Tous ces thèmes , ça vous fait penser à quoi ? mais bien sur , relisons le cycle de l'Incal de Jodorowsky et Moebius , que tous les amateurs de BD qui ont mon âge connaissent par coeur ... Jodo s'est surement nourri de Dick ! parce qu'il y a plein plein plein de péripéties et de symboles dans le récit de Dick qui sont reprises et développées , quel bonheur , dans l'Incal . Dont le héros est assez Dickien ,plutôt anti-héros fort peu glorieux , mais qui s'individue au fil du récit et des ( 5 ou 6 ? je ne me souviens plus ) tomes ( N.B : me souvenir de relire l'Incal , notre grand mythe fondateur à nous qui approchons de la soixantaine ...)

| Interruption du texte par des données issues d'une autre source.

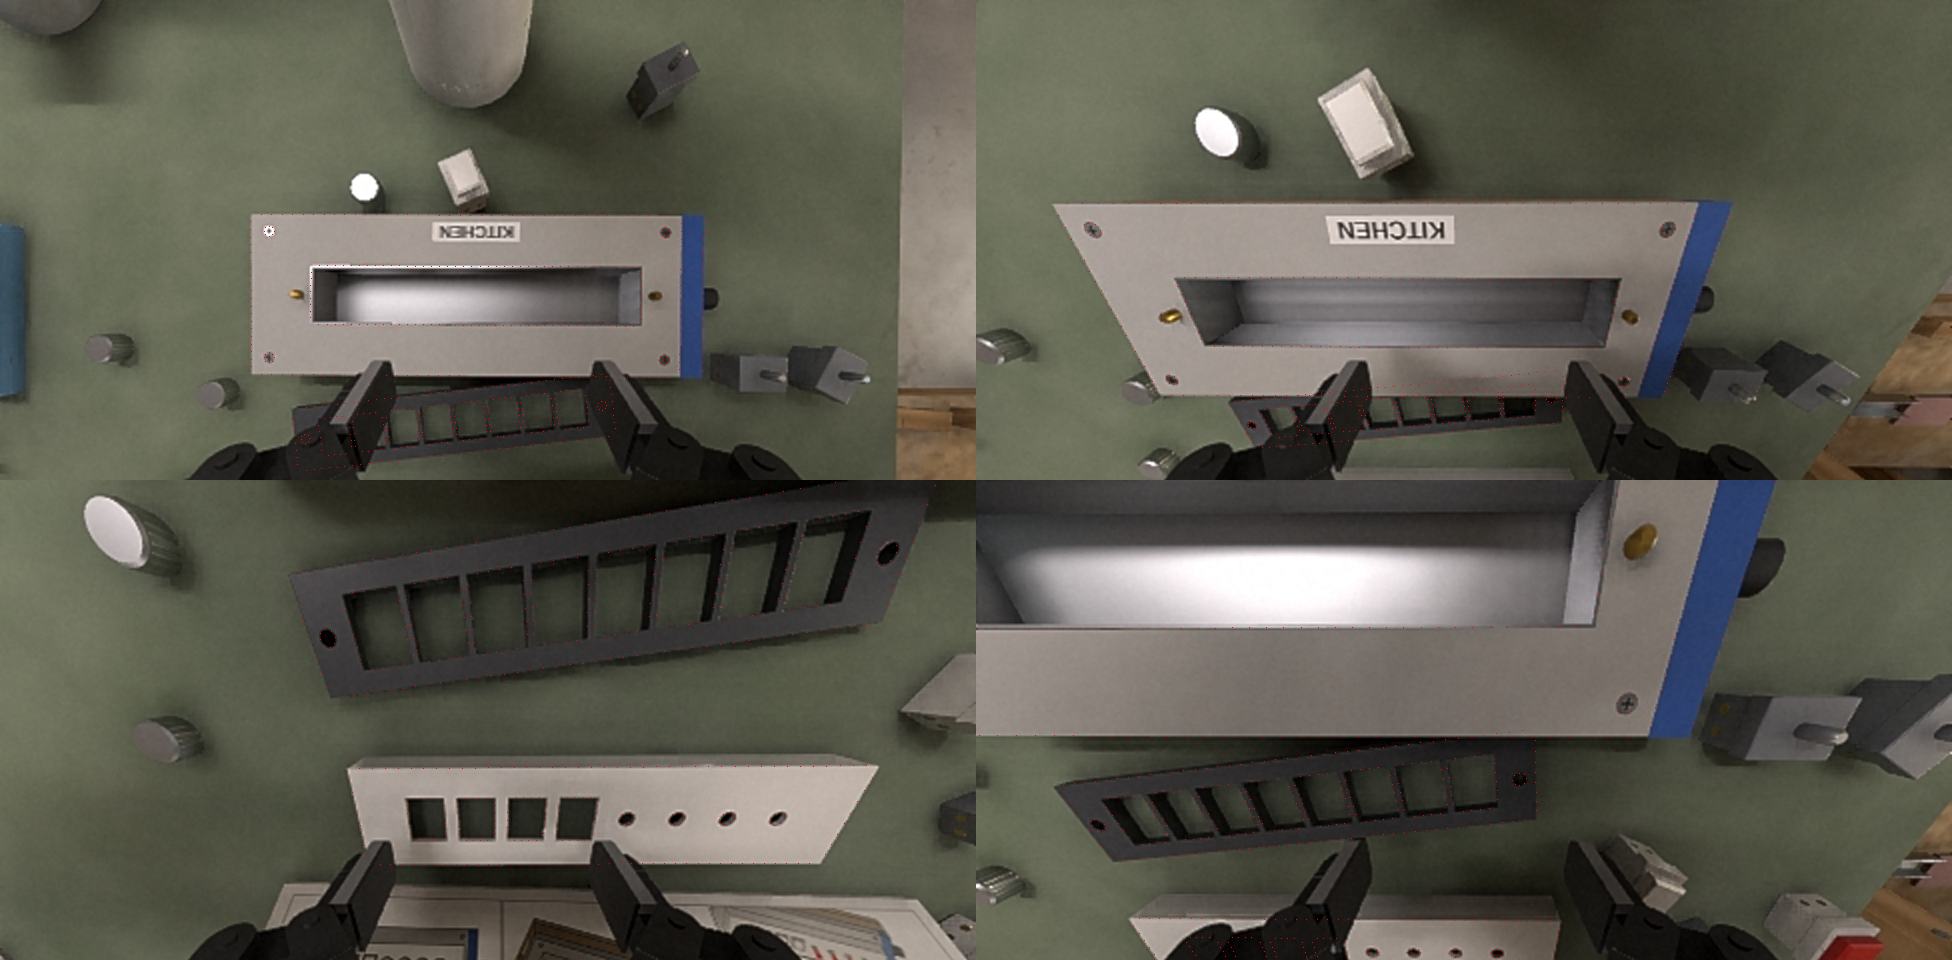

Et en plus , et surtout : c'est bien écrit , parce que Dick est un bon écrivain même quand il baclait à toute vitesse , carburant aux amphétamines , et c'est bien traduit par Marcel Thaon , ( sauf que je m'interroge sur le nom de la cathédrale , Heldscalla , que je traduirais plutôt comme si c'était Hell does call us , l'Enfer nous appelle ) qui était prof de psycho à Aix en Provence (mais à Aix les Lacaniens et Freudiens avaient assasinés tous les psys d'autres tendances , alors que ce bouquin est Jungien non ? ) J'insiste un peu parce qu'en cherchant des critiques sur la Toile , j'en ai rencontré une qui m'a agacé , le p'tit gars n'avait rien compris . Trop jeune . Mais j'étais de mauvais poil et j'ai mis un commentaire un peu acerbe .
Bon ,alors moi j'ai fait une toute petite peinture pour mon individuation personnelle ...
moi et mon ombre dépressive
bonne nuit , portez vous bien , prenez soin de vous .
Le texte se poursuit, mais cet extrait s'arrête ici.